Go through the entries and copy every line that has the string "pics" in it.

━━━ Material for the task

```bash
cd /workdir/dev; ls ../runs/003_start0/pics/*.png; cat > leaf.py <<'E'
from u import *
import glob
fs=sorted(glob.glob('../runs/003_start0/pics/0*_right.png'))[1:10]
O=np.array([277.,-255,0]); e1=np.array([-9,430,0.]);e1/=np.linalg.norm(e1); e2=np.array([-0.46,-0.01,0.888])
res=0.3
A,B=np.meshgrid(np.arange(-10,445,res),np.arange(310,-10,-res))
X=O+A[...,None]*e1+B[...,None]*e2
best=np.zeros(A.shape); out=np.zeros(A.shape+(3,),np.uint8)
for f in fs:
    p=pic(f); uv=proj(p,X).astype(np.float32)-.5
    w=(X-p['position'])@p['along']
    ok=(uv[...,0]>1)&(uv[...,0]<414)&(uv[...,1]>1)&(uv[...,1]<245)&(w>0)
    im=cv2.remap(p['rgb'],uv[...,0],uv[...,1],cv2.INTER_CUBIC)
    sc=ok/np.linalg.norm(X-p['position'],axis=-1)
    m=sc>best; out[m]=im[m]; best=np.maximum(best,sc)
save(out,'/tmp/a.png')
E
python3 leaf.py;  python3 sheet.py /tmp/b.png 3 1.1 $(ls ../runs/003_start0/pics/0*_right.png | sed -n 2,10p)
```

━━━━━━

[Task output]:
cd /workdir/dev; ls ../runs/003_start0/pics/*.png; cat > leaf.py <<'E'
fs=sorted(glob.glob('../runs/003_start0/pics/0*_right.png'))[1:10]
python3 leaf.py;  python3 sheet.py /tmp/b.png 3 1.1 $(ls ../runs/003_start0/pics/0*_right.png | sed -n 2,10p)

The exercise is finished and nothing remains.